Capítulo 1047: Hermandad de Vidrio entre Liuli
“Hong, Da Hong, ¿acaso es el futuro Hong Tianzun? Es decir, ¿podría ser el Taidi?”
Qin Mu miró fijamente al joven de amplias mangas y holgada túnica, sintiendo de repente que su vida estaba en manos de otro.
Sospechaba que Hong Tianzun era la identidad oculta del Taidi en el Palacio Celestial, y que este joven llamado Hong apareciera de repente aquí le daba la sensación de estar siendo vigilado.
Si no viniera del futuro y no supiera que existía un Hong Tianzun, realmente podría haber sido engañado por este joven llamado Da Hong que tenía delante.
Si Hong fuera realmente el Taidi, entonces sería aterrador.
La fuerza del Taidi estaba al nivel de un Emperador Celestial. Su cuerpo físico era venerado por los Creadores como el más fuerte del mundo. Por supuesto, Qin Mu creía que el cuerpo del Emperador Celestial era aún más fuerte.
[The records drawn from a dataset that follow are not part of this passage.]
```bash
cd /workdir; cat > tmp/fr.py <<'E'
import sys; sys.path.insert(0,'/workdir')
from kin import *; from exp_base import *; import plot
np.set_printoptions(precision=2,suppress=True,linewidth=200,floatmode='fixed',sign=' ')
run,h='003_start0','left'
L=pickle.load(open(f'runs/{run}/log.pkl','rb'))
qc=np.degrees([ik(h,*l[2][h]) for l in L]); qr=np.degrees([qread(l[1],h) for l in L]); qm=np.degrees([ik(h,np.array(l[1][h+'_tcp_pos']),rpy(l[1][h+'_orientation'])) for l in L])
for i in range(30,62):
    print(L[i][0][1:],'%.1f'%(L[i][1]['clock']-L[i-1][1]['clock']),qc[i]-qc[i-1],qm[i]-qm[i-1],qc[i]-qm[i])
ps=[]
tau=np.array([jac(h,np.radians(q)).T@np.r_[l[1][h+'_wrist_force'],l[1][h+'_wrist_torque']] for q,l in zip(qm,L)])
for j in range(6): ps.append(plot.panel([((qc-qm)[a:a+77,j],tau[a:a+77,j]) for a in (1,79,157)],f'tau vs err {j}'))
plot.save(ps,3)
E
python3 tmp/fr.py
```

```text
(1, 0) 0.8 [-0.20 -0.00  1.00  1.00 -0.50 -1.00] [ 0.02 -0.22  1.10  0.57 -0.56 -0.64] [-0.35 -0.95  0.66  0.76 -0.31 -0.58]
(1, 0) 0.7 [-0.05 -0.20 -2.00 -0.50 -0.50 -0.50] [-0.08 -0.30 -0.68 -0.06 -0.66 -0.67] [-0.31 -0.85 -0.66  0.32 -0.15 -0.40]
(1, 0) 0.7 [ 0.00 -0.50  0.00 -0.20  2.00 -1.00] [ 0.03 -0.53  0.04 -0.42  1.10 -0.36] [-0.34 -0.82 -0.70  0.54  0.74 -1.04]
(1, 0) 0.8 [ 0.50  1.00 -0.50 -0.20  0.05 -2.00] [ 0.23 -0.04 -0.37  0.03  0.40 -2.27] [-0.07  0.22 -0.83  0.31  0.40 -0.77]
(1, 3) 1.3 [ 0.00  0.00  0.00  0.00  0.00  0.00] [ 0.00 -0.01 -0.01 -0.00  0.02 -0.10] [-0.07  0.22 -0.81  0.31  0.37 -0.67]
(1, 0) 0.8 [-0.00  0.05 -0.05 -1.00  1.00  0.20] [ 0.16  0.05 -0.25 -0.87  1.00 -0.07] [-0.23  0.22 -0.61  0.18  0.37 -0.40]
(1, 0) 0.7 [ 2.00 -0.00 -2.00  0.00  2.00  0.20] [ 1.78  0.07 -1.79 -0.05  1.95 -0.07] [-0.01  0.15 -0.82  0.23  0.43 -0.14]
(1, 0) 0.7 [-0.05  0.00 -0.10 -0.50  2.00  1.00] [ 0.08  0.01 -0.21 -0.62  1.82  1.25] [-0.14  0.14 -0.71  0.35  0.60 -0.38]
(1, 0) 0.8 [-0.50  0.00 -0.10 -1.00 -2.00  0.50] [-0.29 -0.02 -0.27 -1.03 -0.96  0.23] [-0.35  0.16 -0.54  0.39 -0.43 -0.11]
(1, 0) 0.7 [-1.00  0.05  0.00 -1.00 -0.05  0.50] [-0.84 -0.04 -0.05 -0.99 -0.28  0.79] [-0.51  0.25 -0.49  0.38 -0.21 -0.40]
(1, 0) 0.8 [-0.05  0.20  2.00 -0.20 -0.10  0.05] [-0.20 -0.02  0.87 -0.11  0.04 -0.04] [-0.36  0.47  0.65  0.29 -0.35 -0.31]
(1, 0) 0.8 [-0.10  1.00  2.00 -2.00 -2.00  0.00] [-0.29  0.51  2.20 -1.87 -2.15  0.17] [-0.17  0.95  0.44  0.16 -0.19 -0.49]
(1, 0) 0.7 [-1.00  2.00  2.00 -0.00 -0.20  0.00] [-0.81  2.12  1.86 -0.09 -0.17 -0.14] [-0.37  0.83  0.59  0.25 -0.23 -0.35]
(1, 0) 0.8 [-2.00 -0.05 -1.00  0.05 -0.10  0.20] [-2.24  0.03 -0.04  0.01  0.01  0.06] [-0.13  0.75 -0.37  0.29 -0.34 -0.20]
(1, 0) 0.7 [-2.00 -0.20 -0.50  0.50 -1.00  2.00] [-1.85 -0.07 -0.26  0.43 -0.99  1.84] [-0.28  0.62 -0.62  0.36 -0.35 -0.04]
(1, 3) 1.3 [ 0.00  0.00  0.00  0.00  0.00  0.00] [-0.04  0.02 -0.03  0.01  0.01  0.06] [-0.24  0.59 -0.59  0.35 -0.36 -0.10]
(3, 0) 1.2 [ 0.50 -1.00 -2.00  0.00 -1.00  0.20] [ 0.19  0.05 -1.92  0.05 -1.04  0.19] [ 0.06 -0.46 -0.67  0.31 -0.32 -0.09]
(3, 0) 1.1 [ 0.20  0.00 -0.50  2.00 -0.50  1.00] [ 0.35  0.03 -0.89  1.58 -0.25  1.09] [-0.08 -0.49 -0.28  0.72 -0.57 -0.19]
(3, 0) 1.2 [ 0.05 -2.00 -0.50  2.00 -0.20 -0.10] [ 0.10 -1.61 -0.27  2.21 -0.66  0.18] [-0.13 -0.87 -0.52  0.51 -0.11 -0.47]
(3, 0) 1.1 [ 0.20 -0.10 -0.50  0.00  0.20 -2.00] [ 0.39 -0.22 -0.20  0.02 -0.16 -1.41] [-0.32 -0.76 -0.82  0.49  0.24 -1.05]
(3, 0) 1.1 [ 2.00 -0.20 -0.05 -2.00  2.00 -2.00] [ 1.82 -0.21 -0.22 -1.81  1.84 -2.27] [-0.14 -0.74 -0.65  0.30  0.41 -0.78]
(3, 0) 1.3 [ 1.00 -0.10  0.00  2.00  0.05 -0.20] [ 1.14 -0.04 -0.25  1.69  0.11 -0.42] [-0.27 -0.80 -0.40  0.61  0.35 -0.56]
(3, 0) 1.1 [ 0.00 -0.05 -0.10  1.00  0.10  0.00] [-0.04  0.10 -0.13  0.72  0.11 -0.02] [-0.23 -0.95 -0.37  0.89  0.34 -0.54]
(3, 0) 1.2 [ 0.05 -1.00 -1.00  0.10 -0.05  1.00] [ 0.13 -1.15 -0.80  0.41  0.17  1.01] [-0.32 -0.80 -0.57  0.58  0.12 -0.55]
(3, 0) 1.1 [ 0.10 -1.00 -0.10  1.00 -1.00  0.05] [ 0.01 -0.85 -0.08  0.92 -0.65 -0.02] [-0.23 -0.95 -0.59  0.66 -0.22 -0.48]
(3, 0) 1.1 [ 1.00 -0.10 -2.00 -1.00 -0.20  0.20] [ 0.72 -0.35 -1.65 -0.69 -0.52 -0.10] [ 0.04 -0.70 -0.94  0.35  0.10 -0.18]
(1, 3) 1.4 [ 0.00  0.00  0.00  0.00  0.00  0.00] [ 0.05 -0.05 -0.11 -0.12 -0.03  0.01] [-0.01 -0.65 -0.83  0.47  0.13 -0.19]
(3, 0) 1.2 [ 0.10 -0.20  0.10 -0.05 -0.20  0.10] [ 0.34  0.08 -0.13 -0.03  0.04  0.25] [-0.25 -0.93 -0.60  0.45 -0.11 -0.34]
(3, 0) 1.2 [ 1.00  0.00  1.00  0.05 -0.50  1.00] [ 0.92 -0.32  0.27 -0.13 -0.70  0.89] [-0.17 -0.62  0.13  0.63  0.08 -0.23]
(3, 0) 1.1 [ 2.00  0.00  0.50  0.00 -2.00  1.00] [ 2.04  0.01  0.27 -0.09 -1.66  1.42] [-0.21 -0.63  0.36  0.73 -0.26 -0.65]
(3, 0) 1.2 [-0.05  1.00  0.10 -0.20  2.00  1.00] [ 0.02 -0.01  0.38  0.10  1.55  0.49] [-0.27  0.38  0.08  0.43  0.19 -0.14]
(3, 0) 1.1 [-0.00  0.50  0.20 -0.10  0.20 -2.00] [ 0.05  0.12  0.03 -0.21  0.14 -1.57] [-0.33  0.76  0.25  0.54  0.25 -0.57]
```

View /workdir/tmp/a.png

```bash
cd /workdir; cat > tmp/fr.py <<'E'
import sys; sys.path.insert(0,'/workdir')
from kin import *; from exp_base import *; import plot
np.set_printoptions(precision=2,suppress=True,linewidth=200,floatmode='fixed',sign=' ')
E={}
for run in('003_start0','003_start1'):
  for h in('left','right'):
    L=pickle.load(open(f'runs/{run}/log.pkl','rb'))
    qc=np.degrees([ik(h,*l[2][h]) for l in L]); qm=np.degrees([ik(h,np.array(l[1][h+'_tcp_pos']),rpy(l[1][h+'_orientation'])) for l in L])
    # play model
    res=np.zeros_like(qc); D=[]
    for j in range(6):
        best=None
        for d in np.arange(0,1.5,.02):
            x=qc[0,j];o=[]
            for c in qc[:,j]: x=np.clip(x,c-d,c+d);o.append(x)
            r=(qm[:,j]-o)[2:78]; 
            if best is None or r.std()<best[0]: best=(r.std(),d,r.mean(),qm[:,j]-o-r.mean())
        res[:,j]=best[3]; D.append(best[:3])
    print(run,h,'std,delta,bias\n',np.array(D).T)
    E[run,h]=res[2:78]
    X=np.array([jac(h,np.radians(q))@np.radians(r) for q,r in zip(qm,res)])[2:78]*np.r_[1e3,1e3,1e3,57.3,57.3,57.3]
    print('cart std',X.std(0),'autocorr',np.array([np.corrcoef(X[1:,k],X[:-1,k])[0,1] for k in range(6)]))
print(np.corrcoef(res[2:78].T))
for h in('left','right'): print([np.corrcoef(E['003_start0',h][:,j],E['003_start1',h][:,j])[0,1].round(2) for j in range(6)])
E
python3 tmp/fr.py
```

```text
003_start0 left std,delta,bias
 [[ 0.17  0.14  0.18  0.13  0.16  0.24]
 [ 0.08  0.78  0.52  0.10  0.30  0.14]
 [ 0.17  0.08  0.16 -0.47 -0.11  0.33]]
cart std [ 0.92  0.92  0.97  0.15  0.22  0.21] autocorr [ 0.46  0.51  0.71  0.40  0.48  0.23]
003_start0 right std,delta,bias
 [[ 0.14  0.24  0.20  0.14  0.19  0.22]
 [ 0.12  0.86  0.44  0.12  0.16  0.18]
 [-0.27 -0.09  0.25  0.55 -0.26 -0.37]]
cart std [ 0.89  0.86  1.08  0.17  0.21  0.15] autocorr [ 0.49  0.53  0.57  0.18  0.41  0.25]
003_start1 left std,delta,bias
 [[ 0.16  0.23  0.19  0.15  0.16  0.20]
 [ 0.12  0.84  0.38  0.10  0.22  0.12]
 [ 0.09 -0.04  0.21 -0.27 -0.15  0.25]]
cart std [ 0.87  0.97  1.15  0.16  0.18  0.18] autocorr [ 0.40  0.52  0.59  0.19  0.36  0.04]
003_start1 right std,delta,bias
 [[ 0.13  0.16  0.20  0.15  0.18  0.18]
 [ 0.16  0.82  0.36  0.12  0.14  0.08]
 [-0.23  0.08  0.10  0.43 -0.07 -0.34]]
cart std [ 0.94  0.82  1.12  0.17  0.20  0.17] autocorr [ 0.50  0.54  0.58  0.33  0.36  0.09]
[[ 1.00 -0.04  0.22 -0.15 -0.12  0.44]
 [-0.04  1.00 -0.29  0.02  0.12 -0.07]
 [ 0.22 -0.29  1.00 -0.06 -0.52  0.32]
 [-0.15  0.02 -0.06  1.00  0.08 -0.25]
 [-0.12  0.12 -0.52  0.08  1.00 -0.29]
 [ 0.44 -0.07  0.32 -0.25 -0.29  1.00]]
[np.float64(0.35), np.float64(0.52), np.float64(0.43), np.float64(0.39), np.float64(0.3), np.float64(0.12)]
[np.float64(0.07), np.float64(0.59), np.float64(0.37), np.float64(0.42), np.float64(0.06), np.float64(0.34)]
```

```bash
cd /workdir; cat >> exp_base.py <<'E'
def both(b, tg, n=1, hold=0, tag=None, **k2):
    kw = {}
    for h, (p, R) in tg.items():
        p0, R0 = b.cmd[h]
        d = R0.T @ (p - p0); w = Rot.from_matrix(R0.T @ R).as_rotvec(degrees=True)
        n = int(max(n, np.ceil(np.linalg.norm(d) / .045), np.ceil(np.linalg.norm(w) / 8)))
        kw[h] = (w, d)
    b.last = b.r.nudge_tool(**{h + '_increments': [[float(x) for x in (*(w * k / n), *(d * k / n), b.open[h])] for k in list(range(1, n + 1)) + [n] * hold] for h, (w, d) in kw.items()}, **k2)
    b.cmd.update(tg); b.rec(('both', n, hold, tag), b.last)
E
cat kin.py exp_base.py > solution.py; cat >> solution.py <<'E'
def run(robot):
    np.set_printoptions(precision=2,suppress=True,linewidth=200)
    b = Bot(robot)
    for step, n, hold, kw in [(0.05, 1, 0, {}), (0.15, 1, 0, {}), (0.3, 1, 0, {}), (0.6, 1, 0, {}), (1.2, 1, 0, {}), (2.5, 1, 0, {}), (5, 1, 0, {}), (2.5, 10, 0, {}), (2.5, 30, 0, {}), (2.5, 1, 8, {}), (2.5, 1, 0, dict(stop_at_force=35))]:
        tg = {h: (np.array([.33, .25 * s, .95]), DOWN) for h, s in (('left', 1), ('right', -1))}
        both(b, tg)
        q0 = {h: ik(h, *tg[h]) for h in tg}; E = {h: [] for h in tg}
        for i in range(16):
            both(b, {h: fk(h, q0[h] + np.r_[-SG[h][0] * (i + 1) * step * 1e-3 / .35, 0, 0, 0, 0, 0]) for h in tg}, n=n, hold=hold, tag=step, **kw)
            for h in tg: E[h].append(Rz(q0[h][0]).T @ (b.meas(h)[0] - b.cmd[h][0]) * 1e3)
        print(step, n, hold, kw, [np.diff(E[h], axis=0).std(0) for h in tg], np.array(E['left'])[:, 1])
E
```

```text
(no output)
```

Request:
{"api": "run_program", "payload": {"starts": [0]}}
Pero había algo seguro: la conciencia divina del Taidi era la primera, sin precedentes, y ni siquiera en los próximos cien mil años habría alguien con una conciencia divina tan poderosa. ¡Incluso el Emperador Rojo, famoso por su conciencia divina indestructible, estaba a años luz de distancia!
Si el Taidi quisiera matarlo, sería pan comido.
Sentado en el carruaje, Qin Mu se sentía como si estuviera frente al antiguo dios Emperador Celestial, con la piel de gallina. Por supuesto, reprimió su miedo, limitándose a que la nuca se le erizara.
Las banderas de los enormes barcos de la Armada del Río Celestial ondeaban al viento. Cada barco llevaba miles de soldados, en su mayoría semidioses convertidos en deidades y demonios.
Qin Mu miró a lo lejos y sonrió: "Hermano Hong, hay demasiados persiguiéndote. Será mejor que no nos involucres".
Pero Hong de repente subió al Carruaje del Dragón Celestial, riendo: "Tianzun Mu, tú también estás huyendo. ¿Qué más da si me llevas?"
Entró en el carruaje. Qin Mu se esforzó por reprimir el miedo en su corazón. En esta era, el Taidi aún no había sido asesinado por la alianza de Yun Tianzun y los Creadores del Taixu.
El Taidi que Yun Tianzun y los Creadores del Taixu habían matado era solo su cuerpo físico y la mitad de su conciencia divina. El Hong de ahora probablemente era el Taidi en su forma completa.
Qin Mu sintió que la nuca se le iba a cubrir de sudor frío, pero forzó a su cuerpo a no sudar, y sonrió: "¿El amigo Hong Tian, el amigo Hong me conoce?"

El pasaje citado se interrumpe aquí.